Children’s National Health System Achieves Stage 6 Recognition from HIMSS Analytics
Children’s National Health System has been recognized by HIMSS Analytics for reaching Stage 6 status on the EMR Adoption Model (EMRAM), an achievement reached by only 32 percent of the nation’s more than 5,400 hospitals.
Through the Children’s National Bear Institute, a pediatric health information technology division designed to provide value-driven care, the Washington, D.C.-based health system seeks to foster innovation and create a world-class IT structure in order to accelerate clinical advancement. From computerized provider order entry to electronic clinician documentation, decision support, positive patient identification through bar coding and numerous other initiatives, Children’s National is building critical IT infrastructure to support care delivery, quality and safety.
“The HIMSS Analytics Stage 6 designation is a strong indication of our commitment to the proper utilization of health information technology to achieve the highest levels of patient safety and quality and care delivery,” Brian Jacobs, M.D., CIO and EVP for the Center for Pediatric Informatics, Children’s National Health System, said in a statement.
“HIMSS Analytics congratulates Children’s National Health System for making significant progress towards achieving advanced health IT adoption,” John H. Daniels, global vice president, HIMSS Analytics, said. “Stage 6 represents a level of sophistication that can lead to innovative health care transformation.”
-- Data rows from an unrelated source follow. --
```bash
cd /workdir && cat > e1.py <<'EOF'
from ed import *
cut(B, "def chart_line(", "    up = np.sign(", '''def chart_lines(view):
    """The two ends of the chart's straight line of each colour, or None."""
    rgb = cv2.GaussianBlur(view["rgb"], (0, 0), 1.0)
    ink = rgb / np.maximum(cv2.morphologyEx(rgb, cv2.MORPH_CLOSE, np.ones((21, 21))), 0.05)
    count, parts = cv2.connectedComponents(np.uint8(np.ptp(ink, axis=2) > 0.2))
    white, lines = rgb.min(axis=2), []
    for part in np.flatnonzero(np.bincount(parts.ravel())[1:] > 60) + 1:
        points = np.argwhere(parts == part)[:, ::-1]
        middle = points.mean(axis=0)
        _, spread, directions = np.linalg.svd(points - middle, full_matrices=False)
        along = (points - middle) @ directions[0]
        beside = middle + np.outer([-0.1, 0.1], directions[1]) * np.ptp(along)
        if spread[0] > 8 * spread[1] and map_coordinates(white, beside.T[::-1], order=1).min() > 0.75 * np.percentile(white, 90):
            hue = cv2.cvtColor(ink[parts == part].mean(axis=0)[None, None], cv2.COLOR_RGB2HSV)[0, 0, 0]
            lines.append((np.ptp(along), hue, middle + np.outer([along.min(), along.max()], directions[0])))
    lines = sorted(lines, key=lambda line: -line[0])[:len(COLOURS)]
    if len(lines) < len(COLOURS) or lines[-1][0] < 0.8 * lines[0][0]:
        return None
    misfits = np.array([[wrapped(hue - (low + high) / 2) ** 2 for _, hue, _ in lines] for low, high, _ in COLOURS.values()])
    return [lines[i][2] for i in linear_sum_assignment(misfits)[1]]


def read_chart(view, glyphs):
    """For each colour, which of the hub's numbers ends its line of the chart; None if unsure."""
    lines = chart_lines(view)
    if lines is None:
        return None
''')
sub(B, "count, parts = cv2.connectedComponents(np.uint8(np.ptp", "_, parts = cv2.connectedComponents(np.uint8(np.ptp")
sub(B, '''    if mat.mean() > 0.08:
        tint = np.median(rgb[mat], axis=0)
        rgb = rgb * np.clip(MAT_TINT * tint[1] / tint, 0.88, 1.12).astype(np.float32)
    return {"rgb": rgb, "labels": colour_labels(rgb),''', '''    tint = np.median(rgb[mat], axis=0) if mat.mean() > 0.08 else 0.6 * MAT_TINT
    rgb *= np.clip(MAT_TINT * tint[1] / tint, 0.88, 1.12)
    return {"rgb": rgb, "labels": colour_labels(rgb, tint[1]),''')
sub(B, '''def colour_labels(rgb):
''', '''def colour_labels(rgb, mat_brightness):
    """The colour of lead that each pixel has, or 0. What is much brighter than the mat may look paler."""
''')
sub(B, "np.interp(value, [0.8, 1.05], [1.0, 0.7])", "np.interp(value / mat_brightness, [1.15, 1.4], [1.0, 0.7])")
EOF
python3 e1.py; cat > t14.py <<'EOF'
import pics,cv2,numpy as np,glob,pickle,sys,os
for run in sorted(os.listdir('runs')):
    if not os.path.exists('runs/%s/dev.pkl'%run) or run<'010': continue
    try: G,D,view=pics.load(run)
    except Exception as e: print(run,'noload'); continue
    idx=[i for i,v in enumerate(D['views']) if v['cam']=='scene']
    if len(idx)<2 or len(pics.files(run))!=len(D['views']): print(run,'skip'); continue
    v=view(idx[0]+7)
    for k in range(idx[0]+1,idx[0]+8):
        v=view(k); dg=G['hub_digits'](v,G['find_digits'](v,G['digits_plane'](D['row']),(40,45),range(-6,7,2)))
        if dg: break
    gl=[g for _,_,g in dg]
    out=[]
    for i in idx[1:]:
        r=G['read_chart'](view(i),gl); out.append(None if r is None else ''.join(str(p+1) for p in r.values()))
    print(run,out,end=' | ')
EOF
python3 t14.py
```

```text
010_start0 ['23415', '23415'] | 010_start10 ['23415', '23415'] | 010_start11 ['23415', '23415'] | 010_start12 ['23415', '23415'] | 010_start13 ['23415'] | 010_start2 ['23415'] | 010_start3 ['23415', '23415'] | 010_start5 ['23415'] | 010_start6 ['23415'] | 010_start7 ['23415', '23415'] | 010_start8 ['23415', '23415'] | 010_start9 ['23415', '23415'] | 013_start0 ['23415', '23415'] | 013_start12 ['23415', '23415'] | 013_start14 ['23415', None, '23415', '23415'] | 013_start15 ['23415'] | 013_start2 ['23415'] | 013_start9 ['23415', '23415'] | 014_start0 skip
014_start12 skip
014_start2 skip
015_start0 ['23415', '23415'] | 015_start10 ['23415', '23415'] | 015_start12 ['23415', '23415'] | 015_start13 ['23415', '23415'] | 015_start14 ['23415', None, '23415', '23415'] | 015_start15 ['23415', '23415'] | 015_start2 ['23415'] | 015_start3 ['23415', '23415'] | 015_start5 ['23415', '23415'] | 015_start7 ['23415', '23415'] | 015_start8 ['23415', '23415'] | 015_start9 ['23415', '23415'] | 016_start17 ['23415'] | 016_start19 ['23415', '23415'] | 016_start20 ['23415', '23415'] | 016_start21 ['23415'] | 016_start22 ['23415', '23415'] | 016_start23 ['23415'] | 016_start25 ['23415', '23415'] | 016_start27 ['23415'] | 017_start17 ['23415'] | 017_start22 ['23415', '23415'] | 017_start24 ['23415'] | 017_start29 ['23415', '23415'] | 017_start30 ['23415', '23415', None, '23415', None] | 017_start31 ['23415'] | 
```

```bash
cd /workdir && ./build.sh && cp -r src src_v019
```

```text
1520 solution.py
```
HIMSS Analytics’ EMR Adoption Model (EMRAM) provides a strategic roadmap and guidance along an 8-stage model with comparisons to healthcare organizations in the same country and around the world.
The Stage 6 recognition is reserved for hospitals that have made executive commitments and investments and appear to have a significant advantage over competitors for patient safety, clinician support, clinician recruitment and competitive marketing for both consumers and nurse recruitment. In addition, Stage 6 hospitals must be fully automated (with paperless medical records) when they have implemented their IT applications across most of the inpatient care settings; have started creating strategic alignments with their medical staff to effectively utilize information technology to improve the patient safety information; and be well positioned to provide data to key stakeholders, such as payers, the government, physicians, consumers and employers, to support electronic health record environments and health information exchanges.